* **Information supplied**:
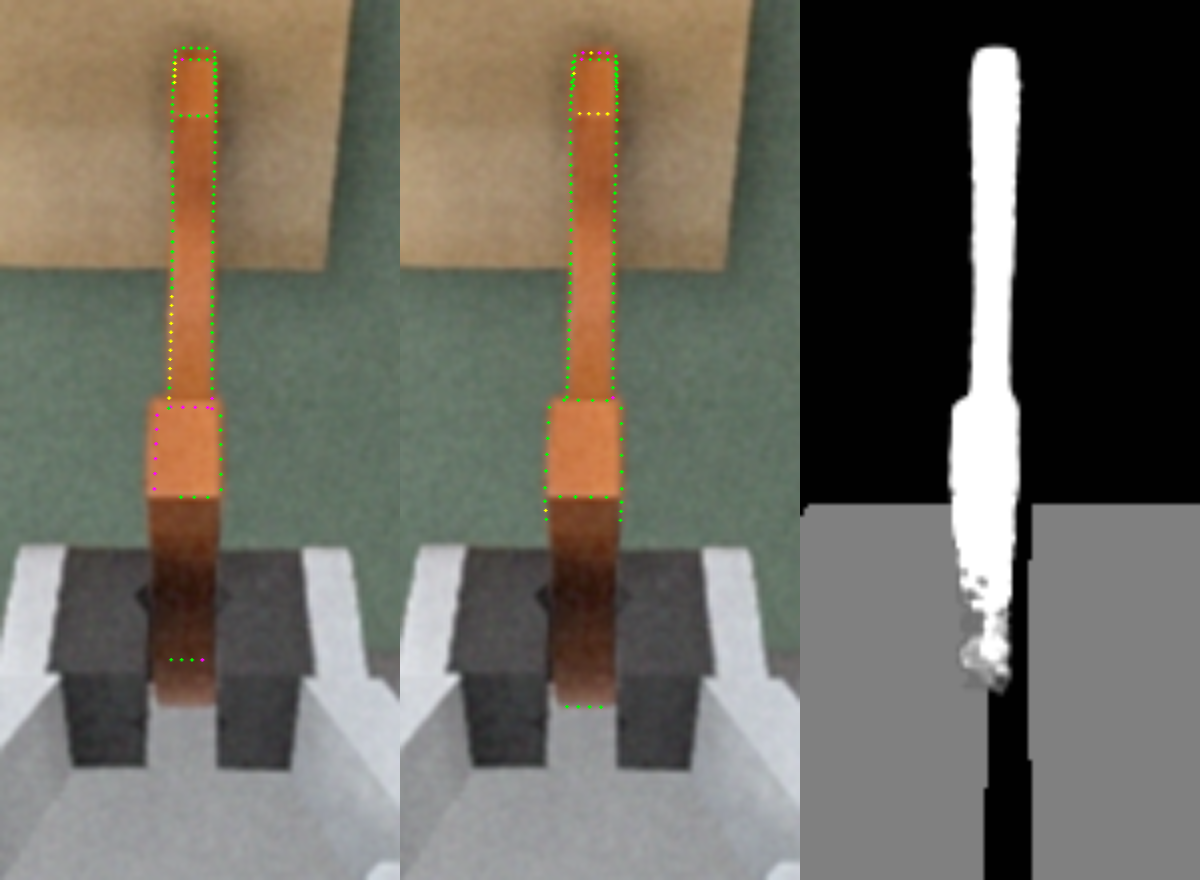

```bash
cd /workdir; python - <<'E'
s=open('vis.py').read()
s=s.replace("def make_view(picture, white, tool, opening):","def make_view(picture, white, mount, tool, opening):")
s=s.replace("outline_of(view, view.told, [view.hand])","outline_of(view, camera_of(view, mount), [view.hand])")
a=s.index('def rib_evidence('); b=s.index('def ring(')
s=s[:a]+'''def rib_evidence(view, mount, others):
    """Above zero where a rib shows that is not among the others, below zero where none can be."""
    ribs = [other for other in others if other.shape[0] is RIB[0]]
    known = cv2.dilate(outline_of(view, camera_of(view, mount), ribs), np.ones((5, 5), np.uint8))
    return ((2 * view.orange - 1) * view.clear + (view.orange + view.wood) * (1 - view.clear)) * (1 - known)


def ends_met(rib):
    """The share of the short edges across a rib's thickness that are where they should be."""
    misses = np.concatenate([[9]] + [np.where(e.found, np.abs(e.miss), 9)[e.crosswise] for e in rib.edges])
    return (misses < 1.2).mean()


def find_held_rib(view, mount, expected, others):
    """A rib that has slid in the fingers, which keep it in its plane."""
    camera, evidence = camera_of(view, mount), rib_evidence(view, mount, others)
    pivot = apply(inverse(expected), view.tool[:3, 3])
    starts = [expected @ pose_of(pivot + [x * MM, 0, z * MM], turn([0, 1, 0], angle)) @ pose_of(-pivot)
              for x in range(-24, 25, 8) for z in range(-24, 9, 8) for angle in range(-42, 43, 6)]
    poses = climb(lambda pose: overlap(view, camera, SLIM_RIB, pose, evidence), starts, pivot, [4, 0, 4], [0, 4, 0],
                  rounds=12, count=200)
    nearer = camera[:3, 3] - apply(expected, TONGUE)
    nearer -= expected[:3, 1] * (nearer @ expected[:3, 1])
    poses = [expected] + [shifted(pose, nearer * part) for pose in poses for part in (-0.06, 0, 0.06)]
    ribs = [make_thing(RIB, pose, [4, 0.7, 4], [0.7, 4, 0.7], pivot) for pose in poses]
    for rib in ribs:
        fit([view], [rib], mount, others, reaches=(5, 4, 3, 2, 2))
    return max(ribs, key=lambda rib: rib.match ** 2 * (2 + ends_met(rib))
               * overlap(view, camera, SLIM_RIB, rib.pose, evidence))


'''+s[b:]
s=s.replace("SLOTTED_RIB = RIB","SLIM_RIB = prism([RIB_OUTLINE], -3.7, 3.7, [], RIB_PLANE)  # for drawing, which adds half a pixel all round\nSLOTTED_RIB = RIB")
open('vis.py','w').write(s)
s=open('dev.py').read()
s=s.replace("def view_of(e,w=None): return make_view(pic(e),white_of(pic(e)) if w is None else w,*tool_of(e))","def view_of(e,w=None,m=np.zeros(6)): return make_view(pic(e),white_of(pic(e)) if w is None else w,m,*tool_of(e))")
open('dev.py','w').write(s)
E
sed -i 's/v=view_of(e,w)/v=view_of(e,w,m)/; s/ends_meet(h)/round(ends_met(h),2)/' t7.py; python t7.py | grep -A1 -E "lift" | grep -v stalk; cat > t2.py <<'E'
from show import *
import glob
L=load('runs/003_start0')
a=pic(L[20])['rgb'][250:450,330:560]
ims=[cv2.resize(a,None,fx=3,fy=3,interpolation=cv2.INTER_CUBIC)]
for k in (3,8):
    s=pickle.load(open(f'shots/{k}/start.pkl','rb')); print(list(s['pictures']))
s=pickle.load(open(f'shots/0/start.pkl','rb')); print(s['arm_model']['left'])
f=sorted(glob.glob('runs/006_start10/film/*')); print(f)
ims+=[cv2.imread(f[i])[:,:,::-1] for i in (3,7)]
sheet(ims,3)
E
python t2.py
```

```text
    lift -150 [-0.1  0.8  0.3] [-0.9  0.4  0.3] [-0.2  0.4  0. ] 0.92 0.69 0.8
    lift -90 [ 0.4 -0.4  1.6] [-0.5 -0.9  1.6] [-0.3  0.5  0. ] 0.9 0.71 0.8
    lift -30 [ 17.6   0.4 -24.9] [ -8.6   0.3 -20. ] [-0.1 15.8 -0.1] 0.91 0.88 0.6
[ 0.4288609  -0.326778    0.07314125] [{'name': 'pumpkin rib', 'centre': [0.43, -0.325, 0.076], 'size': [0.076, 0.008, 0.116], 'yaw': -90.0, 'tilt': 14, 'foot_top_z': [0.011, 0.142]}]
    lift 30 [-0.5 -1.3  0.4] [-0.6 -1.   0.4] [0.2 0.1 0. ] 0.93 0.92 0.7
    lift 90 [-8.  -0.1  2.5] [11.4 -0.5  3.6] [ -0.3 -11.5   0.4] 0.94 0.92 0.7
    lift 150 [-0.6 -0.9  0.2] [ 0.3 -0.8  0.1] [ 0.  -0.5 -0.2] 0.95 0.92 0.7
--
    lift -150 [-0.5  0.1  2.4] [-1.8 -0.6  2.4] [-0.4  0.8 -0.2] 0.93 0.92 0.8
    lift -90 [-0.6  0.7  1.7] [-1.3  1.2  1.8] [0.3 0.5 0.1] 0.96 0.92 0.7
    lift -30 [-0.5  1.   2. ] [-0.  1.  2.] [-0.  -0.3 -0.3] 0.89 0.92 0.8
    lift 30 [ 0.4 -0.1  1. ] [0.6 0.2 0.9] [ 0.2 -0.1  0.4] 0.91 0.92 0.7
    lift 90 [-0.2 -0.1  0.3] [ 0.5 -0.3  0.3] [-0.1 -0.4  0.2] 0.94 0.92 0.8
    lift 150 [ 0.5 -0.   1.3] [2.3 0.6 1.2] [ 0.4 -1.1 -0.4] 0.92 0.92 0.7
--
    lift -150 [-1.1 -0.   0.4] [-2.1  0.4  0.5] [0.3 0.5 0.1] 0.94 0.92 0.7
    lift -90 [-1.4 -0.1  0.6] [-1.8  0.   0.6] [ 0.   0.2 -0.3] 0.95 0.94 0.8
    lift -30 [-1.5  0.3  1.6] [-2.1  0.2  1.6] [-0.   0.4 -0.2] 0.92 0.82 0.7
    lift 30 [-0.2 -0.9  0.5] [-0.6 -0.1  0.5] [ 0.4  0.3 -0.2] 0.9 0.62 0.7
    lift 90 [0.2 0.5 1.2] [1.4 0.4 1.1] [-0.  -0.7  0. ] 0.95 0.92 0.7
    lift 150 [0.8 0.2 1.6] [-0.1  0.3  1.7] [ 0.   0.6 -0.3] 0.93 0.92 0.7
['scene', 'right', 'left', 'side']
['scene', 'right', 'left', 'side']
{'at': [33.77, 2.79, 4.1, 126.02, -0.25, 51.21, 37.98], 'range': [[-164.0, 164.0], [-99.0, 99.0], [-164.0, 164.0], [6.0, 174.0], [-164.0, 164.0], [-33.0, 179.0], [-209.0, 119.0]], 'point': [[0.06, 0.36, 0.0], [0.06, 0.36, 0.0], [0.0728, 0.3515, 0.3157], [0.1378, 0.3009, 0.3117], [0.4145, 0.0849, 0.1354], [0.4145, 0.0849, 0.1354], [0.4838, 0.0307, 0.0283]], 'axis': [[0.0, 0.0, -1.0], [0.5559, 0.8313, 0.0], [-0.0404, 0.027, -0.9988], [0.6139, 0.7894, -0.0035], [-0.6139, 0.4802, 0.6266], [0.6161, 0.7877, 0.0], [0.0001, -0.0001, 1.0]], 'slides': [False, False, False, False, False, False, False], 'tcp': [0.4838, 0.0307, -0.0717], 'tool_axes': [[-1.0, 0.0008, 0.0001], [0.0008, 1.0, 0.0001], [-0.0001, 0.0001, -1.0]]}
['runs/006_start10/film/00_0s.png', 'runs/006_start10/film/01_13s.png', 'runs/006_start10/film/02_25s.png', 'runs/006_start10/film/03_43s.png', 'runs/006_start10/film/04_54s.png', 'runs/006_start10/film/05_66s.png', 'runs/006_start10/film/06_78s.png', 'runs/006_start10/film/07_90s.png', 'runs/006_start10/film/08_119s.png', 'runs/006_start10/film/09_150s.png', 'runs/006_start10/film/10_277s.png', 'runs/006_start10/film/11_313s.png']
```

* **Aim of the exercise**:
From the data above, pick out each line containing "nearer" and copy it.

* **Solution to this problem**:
    nearer = camera[:3, 3] - apply(expected, TONGUE)
    nearer -= expected[:3, 1] * (nearer @ expected[:3, 1])
    poses = [expected] + [shifted(pose, nearer * part) for pose in poses for part in (-0.06, 0, 0.06)]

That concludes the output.